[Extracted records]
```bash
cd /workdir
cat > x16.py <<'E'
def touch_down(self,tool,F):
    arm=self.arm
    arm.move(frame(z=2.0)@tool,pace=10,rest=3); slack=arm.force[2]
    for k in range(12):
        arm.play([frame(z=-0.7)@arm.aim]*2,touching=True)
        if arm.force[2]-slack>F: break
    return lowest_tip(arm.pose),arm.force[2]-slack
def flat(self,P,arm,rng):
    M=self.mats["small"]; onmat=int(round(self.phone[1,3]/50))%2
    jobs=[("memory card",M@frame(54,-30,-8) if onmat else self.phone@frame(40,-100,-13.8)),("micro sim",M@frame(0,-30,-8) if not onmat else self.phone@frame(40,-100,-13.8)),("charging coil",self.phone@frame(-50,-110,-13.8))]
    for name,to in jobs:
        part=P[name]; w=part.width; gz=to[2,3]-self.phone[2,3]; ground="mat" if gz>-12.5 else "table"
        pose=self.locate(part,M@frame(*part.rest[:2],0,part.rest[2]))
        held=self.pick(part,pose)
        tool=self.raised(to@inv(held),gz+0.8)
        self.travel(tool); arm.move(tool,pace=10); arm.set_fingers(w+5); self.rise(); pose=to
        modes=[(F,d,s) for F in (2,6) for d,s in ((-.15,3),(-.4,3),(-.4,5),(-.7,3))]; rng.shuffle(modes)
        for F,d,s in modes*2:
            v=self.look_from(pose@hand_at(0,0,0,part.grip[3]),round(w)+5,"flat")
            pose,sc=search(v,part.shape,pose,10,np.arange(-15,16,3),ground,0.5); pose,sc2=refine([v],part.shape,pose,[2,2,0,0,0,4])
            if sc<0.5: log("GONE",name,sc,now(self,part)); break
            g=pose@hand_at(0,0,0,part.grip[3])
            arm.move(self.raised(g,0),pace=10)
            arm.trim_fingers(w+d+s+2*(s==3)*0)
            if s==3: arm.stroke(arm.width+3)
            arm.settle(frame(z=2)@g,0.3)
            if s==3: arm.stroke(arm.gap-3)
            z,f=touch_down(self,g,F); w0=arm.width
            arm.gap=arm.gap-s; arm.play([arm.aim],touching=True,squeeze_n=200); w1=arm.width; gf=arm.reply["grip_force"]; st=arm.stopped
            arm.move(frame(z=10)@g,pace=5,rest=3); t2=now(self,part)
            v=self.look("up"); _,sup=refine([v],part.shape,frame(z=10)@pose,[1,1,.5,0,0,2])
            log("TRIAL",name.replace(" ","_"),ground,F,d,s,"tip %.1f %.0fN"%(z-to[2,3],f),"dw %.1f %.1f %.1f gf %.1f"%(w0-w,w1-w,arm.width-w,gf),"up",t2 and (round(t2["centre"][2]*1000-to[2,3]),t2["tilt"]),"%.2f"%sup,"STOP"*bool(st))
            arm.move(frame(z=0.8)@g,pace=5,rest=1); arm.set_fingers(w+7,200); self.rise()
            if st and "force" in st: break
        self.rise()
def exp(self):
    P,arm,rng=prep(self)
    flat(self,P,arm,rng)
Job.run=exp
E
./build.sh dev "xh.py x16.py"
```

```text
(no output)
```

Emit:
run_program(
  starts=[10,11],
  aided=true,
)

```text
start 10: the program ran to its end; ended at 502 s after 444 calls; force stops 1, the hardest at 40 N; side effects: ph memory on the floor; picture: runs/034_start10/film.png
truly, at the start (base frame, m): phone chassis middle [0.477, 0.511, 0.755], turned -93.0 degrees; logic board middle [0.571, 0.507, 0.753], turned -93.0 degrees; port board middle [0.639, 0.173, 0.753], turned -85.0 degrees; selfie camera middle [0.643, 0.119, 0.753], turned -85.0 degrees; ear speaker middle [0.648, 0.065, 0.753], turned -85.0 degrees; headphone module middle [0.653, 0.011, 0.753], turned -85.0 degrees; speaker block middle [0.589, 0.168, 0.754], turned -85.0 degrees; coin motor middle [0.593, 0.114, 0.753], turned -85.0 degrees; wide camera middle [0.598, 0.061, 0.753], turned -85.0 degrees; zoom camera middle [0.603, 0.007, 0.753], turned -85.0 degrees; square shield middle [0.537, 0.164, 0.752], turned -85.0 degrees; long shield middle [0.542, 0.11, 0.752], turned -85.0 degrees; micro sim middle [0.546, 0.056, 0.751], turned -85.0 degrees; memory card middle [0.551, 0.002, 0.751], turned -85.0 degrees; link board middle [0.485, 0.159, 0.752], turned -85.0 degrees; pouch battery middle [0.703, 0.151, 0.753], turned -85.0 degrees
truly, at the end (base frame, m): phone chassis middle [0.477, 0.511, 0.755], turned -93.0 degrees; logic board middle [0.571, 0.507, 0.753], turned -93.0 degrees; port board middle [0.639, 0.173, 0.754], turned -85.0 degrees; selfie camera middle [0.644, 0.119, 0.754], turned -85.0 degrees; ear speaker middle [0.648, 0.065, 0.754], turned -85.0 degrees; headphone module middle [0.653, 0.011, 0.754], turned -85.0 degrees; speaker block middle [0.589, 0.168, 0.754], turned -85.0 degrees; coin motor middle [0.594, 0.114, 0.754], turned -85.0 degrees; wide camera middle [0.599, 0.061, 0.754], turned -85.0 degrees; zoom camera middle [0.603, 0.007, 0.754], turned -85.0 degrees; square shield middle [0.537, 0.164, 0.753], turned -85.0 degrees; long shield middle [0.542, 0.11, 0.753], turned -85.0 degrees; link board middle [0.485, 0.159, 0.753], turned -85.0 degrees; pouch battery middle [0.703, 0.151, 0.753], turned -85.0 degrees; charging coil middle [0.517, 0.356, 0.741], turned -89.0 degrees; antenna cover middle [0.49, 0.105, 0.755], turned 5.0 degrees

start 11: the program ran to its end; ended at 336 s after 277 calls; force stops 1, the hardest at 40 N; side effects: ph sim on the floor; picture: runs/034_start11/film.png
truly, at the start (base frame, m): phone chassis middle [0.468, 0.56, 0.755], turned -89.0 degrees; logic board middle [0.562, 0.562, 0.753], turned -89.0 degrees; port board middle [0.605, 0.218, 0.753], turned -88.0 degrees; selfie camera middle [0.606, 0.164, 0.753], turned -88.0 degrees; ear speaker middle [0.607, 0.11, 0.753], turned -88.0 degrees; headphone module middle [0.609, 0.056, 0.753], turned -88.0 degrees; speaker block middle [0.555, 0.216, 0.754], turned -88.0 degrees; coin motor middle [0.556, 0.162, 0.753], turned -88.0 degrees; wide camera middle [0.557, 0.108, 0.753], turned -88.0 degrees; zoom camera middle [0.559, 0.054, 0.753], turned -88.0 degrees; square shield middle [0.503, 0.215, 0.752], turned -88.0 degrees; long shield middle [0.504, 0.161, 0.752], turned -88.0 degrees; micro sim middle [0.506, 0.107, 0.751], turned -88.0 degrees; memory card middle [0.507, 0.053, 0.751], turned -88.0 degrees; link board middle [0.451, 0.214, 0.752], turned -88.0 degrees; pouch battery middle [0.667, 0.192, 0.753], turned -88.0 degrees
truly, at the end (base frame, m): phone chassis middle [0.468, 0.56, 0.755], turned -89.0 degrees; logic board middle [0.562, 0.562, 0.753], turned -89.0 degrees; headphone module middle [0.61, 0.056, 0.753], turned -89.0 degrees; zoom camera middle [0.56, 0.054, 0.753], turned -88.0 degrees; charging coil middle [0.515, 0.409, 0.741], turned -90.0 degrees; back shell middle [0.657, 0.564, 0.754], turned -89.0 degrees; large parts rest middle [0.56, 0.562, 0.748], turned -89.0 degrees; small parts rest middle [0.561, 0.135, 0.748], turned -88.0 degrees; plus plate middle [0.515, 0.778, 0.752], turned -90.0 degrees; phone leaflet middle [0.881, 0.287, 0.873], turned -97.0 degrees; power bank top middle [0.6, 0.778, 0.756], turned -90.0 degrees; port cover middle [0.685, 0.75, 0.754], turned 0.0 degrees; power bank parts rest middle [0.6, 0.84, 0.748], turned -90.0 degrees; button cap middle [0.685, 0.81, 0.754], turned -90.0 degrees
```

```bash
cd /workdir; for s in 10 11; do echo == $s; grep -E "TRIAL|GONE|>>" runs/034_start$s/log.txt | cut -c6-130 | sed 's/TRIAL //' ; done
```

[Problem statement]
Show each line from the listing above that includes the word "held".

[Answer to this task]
        held=self.pick(part,pose)
        tool=self.raised(to@inv(held),gz+0.8)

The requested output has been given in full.